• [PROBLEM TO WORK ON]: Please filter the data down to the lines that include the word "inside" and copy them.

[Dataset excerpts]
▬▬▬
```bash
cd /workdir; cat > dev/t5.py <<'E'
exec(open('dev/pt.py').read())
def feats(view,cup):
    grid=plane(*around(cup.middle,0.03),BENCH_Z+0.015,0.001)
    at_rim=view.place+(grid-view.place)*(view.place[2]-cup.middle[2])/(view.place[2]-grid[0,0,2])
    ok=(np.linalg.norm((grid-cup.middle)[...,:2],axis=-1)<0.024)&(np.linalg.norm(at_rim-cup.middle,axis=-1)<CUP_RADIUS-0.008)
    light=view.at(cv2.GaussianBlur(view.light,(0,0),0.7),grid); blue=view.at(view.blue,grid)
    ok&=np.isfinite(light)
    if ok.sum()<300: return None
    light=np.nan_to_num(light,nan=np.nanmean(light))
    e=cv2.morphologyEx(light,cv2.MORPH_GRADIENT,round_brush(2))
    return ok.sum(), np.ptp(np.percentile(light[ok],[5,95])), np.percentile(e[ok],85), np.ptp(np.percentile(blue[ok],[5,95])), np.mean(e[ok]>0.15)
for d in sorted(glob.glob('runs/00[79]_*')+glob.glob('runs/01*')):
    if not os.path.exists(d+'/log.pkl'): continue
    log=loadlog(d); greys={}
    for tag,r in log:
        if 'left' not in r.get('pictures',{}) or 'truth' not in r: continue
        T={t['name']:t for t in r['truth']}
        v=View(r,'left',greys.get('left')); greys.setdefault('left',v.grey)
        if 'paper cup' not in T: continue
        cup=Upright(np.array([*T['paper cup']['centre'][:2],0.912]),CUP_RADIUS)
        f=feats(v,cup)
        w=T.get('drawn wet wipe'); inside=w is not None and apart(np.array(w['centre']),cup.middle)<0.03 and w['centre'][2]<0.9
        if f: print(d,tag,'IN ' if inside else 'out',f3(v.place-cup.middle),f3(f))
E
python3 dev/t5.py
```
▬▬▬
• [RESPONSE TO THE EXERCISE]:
        w=T.get('drawn wet wipe'); inside=w is not None and apart(np.array(w['centre']),cup.middle)<0.03 and w['centre'][2]<0.9
        if f: print(d,tag,'IN ' if inside else 'out',f3(v.place-cup.middle),f3(f))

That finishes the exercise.